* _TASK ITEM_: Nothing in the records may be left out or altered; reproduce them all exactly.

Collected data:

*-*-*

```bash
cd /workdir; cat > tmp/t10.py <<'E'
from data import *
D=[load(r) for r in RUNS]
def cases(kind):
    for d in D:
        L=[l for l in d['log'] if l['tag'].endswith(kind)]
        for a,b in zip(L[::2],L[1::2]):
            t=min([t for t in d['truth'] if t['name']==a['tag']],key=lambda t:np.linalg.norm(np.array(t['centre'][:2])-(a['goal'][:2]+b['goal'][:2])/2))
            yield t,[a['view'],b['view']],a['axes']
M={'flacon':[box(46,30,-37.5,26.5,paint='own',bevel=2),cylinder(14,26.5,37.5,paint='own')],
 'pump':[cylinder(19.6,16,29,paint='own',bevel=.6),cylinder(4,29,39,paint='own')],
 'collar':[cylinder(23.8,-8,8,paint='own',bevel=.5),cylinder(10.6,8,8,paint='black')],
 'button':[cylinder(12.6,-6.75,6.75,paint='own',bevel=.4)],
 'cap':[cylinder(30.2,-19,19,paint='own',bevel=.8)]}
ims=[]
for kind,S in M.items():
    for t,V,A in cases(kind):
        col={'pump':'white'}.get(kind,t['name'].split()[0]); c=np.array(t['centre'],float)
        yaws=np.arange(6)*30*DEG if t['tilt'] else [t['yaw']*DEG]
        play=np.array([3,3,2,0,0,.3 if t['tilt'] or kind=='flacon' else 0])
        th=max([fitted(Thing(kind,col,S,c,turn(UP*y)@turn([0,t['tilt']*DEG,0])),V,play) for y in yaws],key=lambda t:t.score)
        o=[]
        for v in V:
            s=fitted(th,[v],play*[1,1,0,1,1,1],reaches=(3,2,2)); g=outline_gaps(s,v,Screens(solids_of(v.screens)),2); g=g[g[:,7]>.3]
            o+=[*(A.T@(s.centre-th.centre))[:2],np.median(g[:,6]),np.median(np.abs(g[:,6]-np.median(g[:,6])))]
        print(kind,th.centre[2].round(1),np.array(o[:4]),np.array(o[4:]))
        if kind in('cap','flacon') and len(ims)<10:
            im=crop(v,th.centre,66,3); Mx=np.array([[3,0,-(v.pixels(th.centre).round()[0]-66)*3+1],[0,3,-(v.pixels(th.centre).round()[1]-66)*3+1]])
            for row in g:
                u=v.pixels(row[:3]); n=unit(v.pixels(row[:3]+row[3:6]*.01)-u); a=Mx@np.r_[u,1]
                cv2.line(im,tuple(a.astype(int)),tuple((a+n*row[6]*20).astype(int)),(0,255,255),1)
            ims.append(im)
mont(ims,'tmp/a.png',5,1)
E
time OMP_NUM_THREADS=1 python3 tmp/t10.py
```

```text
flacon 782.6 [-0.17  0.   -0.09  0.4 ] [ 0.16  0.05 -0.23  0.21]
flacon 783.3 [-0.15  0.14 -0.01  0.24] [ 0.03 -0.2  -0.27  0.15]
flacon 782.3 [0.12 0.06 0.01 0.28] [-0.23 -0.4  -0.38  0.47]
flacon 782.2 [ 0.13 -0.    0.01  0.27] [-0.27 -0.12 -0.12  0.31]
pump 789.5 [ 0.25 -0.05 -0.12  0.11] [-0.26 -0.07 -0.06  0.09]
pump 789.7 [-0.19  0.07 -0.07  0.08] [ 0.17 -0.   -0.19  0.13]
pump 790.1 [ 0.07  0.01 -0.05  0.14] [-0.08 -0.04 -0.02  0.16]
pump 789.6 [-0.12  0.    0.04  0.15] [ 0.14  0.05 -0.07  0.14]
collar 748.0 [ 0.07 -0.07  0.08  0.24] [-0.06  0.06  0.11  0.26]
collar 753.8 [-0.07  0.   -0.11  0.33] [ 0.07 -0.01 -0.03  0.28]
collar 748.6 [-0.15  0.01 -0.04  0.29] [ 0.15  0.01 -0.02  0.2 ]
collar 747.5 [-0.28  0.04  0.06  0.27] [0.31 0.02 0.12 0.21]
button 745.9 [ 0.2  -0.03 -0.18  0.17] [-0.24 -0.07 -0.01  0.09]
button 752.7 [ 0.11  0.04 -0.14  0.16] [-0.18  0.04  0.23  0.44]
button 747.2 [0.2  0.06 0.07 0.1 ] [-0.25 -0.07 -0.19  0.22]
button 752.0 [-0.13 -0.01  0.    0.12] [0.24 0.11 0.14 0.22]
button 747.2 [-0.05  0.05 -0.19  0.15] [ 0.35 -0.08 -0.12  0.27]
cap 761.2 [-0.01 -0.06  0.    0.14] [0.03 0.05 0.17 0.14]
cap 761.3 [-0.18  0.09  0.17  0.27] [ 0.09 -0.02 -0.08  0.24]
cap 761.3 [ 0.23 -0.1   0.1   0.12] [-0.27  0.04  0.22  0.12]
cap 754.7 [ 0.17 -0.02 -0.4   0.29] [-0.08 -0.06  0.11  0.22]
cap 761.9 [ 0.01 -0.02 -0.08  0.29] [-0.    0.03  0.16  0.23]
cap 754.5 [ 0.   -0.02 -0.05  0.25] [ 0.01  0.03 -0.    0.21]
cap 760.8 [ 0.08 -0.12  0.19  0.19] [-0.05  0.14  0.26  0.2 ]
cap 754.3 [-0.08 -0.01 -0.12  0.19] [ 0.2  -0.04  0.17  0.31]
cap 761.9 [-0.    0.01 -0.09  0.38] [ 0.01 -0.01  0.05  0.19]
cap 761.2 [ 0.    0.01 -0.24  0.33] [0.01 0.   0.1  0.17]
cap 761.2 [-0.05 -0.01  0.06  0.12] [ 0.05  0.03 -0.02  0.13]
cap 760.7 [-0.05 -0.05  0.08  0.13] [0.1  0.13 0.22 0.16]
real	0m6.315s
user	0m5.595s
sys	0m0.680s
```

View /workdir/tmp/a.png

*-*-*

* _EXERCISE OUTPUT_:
```bash
cd /workdir; cat > tmp/t10.py <<'E'
from data import *
D=[load(r) for r in RUNS]
def cases(kind):
    for d in D:
        L=[l for l in d['log'] if l['tag'].endswith(kind)]
        for a,b in zip(L[::2],L[1::2]):
            t=min([t for t in d['truth'] if t['name']==a['tag']],key=lambda t:np.linalg.norm(np.array(t['centre'][:2])-(a['goal'][:2]+b['goal'][:2])/2))
            yield t,[a['view'],b['view']],a['axes']
M={'flacon':[box(46,30,-37.5,26.5,paint='own',bevel=2),cylinder(14,26.5,37.5,paint='own')],
 'pump':[cylinder(19.6,16,29,paint='own',bevel=.6),cylinder(4,29,39,paint='own')],
 'collar':[cylinder(23.8,-8,8,paint='own',bevel=.5),cylinder(10.6,8,8,paint='black')],
 'button':[cylinder(12.6,-6.75,6.75,paint='own',bevel=.4)],
 'cap':[cylinder(30.2,-19,19,paint='own',bevel=.8)]}
ims=[]
for kind,S in M.items():
    for t,V,A in cases(kind):
        col={'pump':'white'}.get(kind,t['name'].split()[0]); c=np.array(t['centre'],float)
        yaws=np.arange(6)*30*DEG if t['tilt'] else [t['yaw']*DEG]
        play=np.array([3,3,2,0,0,.3 if t['tilt'] or kind=='flacon' else 0])
        th=max([fitted(Thing(kind,col,S,c,turn(UP*y)@turn([0,t['tilt']*DEG,0])),V,play) for y in yaws],key=lambda t:t.score)
        o=[]
        for v in V:
            s=fitted(th,[v],play*[1,1,0,1,1,1],reaches=(3,2,2)); g=outline_gaps(s,v,Screens(solids_of(v.screens)),2); g=g[g[:,7]>.3]
            o+=[*(A.T@(s.centre-th.centre))[:2],np.median(g[:,6]),np.median(np.abs(g[:,6]-np.median(g[:,6])))]
        print(kind,th.centre[2].round(1),np.array(o[:4]),np.array(o[4:]))
        if kind in('cap','flacon') and len(ims)<10:
            im=crop(v,th.centre,66,3); Mx=np.array([[3,0,-(v.pixels(th.centre).round()[0]-66)*3+1],[0,3,-(v.pixels(th.centre).round()[1]-66)*3+1]])
            for row in g:
                u=v.pixels(row[:3]); n=unit(v.pixels(row[:3]+row[3:6]*.01)-u); a=Mx@np.r_[u,1]
                cv2.line(im,tuple(a.astype(int)),tuple((a+n*row[6]*20).astype(int)),(0,255,255),1)
            ims.append(im)
mont(ims,'tmp/a.png',5,1)
E
time OMP_NUM_THREADS=1 python3 tmp/t10.py
```

```text
flacon 782.6 [-0.17  0.   -0.09  0.4 ] [ 0.16  0.05 -0.23  0.21]
flacon 783.3 [-0.15  0.14 -0.01  0.24] [ 0.03 -0.2  -0.27  0.15]
flacon 782.3 [0.12 0.06 0.01 0.28] [-0.23 -0.4  -0.38  0.47]
flacon 782.2 [ 0.13 -0.    0.01  0.27] [-0.27 -0.12 -0.12  0.31]
pump 789.5 [ 0.25 -0.05 -0.12  0.11] [-0.26 -0.07 -0.06  0.09]
pump 789.7 [-0.19  0.07 -0.07  0.08] [ 0.17 -0.   -0.19  0.13]
pump 790.1 [ 0.07  0.01 -0.05  0.14] [-0.08 -0.04 -0.02  0.16]
pump 789.6 [-0.12  0.    0.04  0.15] [ 0.14  0.05 -0.07  0.14]
collar 748.0 [ 0.07 -0.07  0.08  0.24] [-0.06  0.06  0.11  0.26]
collar 753.8 [-0.07  0.   -0.11  0.33] [ 0.07 -0.01 -0.03  0.28]
collar 748.6 [-0.15  0.01 -0.04  0.29] [ 0.15  0.01 -0.02  0.2 ]
collar 747.5 [-0.28  0.04  0.06  0.27] [0.31 0.02 0.12 0.21]
button 745.9 [ 0.2  -0.03 -0.18  0.17] [-0.24 -0.07 -0.01  0.09]
button 752.7 [ 0.11  0.04 -0.14  0.16] [-0.18  0.04  0.23  0.44]
button 747.2 [0.2  0.06 0.07 0.1 ] [-0.25 -0.07 -0.19  0.22]
button 752.0 [-0.13 -0.01  0.    0.12] [0.24 0.11 0.14 0.22]
button 747.2 [-0.05  0.05 -0.19  0.15] [ 0.35 -0.08 -0.12  0.27]
cap 761.2 [-0.01 -0.06  0.    0.14] [0.03 0.05 0.17 0.14]
cap 761.3 [-0.18  0.09  0.17  0.27] [ 0.09 -0.02 -0.08  0.24]
cap 761.3 [ 0.23 -0.1   0.1   0.12] [-0.27  0.04  0.22  0.12]
cap 754.7 [ 0.17 -0.02 -0.4   0.29] [-0.08 -0.06  0.11  0.22]
cap 761.9 [ 0.01 -0.02 -0.08  0.29] [-0.    0.03  0.16  0.23]
cap 754.5 [ 0.   -0.02 -0.05  0.25] [ 0.01  0.03 -0.    0.21]
cap 760.8 [ 0.08 -0.12  0.19  0.19] [-0.05  0.14  0.26  0.2 ]
cap 754.3 [-0.08 -0.01 -0.12  0.19] [ 0.2  -0.04  0.17  0.31]
cap 761.9 [-0.    0.01 -0.09  0.38] [ 0.01 -0.01  0.05  0.19]
cap 761.2 [ 0.    0.01 -0.24  0.33] [0.01 0.   0.1  0.17]
cap 761.2 [-0.05 -0.01  0.06  0.12] [ 0.05  0.03 -0.02  0.13]
cap 760.7 [-0.05 -0.05  0.08  0.13] [0.1  0.13 0.22 0.16]
real	0m6.315s
user	0m5.595s
sys	0m0.680s
```

View /workdir/tmp/a.png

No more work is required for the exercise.